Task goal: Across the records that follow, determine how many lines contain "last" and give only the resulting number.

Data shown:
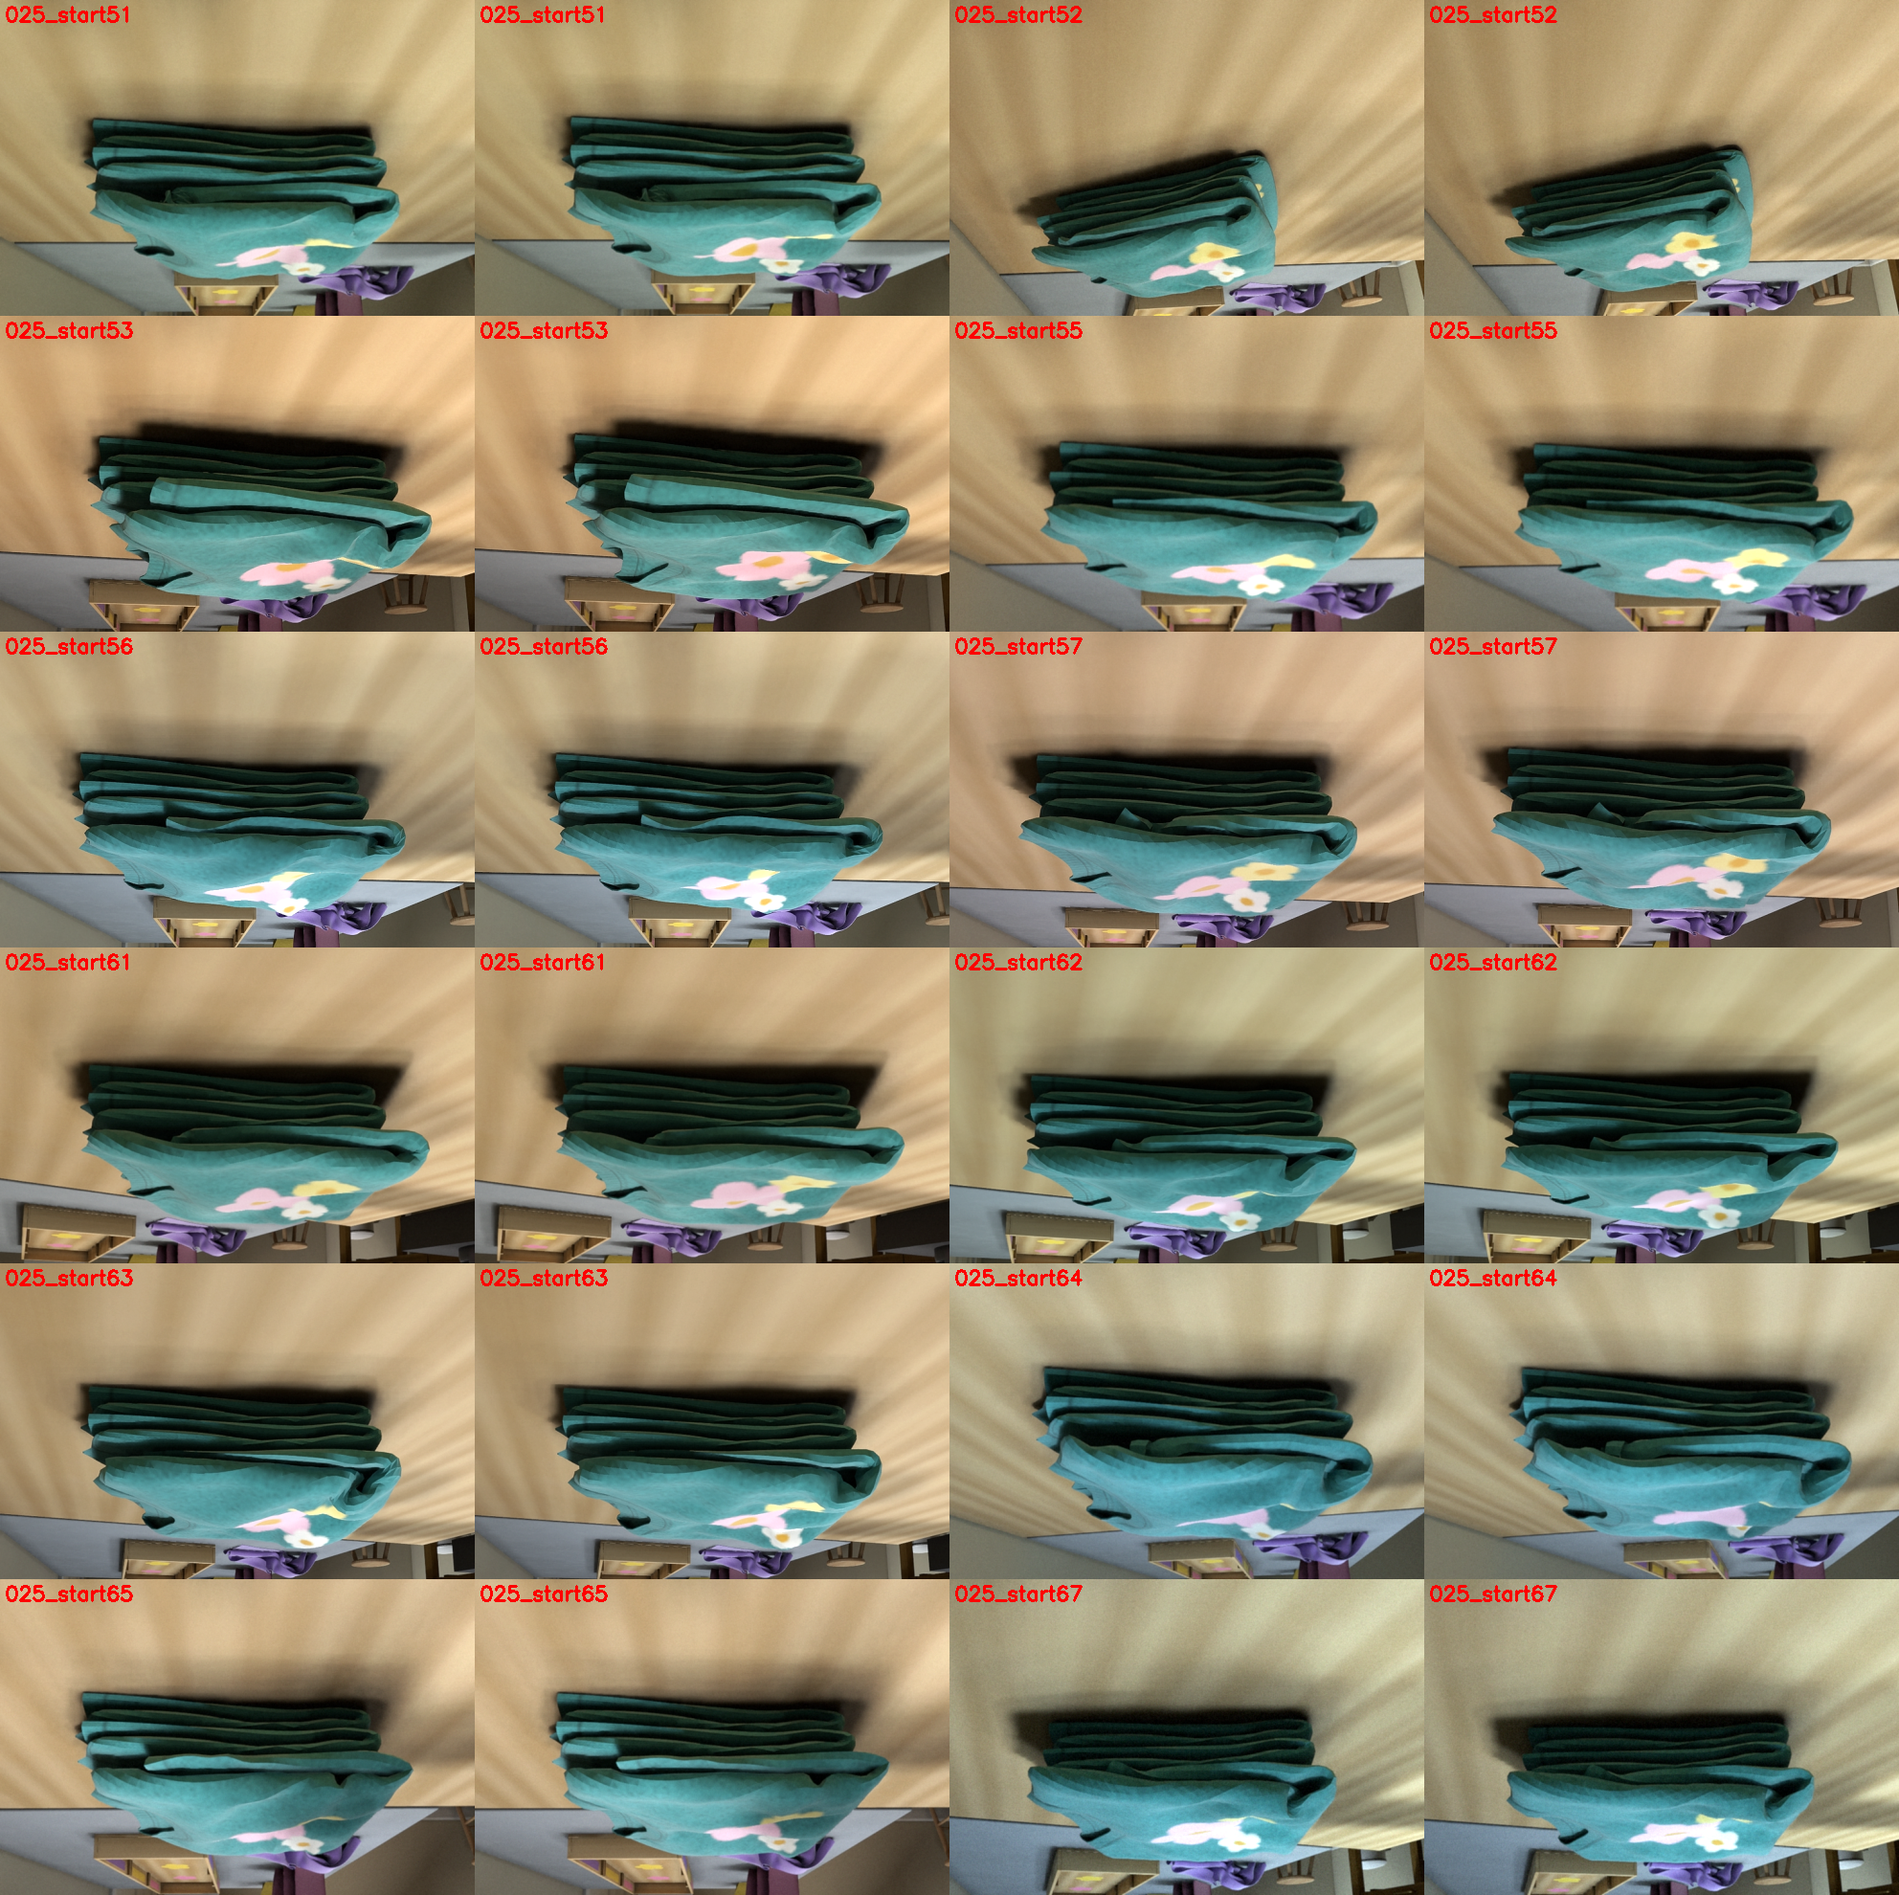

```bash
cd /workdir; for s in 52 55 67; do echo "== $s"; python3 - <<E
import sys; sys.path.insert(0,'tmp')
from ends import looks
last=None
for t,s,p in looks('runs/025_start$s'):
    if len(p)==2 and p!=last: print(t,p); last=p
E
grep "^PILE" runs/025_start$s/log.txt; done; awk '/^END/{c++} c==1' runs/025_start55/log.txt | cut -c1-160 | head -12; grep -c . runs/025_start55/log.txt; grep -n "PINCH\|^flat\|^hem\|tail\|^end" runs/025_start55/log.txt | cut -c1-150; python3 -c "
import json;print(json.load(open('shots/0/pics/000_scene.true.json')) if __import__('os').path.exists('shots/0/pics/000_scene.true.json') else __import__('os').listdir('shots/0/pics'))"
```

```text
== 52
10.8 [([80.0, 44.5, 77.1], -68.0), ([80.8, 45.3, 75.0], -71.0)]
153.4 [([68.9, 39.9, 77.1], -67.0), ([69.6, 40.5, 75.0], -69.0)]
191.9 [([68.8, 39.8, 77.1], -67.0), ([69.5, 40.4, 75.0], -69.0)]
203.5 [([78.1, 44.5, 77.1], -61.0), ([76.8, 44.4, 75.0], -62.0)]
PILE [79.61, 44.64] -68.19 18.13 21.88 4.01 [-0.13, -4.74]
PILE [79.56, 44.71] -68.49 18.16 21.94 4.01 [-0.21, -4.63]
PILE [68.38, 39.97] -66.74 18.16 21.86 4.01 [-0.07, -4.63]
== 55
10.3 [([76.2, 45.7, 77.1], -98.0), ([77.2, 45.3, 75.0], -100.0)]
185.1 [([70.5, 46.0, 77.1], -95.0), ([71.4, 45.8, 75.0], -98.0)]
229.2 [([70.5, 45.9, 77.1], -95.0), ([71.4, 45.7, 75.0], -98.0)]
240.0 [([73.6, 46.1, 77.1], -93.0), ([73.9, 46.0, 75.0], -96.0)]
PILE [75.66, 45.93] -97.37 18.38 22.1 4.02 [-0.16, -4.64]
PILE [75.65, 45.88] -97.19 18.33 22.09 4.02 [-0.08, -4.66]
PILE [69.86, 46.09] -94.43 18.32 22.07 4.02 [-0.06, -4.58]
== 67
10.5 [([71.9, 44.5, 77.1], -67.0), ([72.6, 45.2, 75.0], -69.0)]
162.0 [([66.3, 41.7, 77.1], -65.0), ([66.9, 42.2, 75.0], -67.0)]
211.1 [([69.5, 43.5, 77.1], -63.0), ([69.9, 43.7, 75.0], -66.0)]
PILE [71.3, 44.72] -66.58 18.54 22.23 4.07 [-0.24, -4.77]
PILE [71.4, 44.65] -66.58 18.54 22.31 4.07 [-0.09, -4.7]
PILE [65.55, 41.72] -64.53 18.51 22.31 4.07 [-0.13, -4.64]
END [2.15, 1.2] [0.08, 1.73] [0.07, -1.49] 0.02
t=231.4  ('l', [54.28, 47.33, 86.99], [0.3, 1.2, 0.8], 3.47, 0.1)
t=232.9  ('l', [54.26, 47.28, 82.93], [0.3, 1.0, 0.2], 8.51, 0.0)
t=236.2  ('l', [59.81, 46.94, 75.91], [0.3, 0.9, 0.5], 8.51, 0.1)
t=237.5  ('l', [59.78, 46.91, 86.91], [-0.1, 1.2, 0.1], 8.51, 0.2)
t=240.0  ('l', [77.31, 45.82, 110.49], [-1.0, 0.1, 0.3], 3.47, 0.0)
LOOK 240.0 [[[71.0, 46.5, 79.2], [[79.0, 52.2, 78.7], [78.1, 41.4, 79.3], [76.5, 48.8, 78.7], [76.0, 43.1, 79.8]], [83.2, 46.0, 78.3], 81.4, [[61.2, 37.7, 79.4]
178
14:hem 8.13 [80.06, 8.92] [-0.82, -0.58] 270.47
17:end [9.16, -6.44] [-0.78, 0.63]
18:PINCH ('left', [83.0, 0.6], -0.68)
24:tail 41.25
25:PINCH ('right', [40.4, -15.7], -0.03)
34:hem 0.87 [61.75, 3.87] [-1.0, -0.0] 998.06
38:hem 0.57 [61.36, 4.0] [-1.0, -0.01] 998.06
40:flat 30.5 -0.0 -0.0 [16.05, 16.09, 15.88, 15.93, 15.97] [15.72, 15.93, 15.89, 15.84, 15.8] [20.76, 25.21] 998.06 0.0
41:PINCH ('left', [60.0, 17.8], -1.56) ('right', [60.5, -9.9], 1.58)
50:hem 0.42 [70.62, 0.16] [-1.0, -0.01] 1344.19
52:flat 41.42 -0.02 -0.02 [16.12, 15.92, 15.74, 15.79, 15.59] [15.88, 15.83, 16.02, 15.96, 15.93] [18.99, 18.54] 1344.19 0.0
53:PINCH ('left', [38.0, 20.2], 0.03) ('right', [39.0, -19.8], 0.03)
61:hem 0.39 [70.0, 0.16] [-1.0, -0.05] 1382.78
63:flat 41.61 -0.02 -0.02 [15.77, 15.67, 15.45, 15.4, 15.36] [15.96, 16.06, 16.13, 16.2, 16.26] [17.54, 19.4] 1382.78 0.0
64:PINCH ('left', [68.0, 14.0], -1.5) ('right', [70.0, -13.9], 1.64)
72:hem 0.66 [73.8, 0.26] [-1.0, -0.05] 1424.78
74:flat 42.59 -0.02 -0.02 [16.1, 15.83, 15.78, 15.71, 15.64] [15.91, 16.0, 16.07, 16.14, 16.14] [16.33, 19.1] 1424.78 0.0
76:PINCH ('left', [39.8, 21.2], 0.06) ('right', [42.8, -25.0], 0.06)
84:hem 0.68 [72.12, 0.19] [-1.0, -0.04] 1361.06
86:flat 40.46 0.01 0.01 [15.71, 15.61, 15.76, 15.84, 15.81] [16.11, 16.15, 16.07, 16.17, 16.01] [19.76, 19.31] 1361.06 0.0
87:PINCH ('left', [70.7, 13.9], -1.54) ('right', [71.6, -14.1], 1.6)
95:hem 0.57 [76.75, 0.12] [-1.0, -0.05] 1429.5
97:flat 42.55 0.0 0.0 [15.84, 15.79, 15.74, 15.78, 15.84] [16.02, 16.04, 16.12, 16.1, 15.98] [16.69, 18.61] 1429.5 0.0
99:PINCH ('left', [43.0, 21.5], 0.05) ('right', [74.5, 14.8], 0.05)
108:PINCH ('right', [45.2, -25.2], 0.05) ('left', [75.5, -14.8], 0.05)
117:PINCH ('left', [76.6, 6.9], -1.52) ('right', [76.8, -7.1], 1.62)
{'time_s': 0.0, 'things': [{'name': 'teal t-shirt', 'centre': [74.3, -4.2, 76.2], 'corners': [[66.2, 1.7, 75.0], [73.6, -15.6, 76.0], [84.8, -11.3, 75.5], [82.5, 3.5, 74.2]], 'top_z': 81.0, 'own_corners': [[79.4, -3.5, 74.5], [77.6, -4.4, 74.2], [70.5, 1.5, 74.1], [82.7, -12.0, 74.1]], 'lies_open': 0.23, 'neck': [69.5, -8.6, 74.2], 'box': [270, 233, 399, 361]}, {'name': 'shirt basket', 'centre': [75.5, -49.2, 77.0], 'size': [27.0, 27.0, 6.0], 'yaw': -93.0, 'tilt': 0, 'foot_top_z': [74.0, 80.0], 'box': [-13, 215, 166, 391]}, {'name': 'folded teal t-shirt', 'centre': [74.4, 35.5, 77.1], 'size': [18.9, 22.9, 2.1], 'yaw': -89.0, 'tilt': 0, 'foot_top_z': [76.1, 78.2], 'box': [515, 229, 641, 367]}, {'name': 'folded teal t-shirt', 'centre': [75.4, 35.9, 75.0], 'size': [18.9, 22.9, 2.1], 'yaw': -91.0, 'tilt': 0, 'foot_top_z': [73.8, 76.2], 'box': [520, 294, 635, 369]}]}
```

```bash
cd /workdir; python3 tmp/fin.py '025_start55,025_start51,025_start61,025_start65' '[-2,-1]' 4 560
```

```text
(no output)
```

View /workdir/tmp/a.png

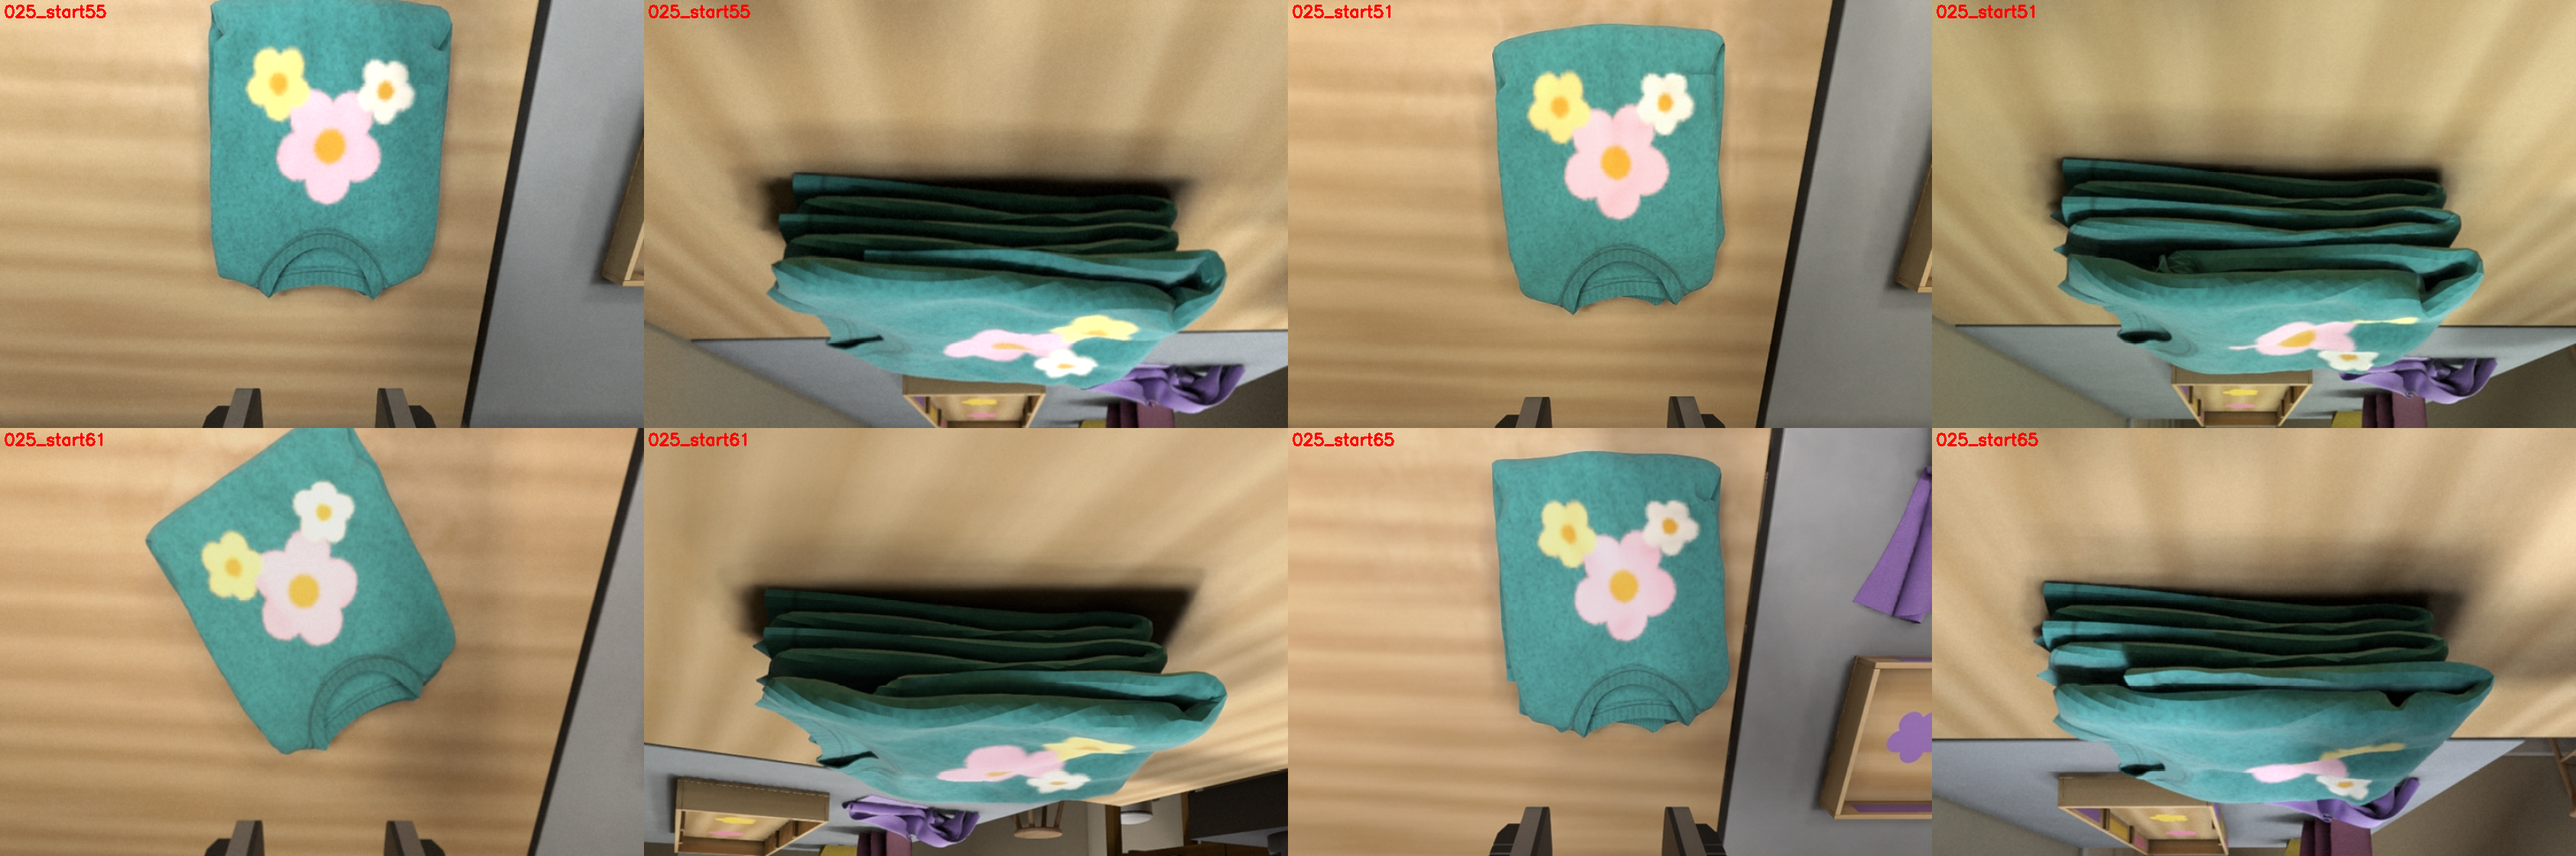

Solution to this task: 2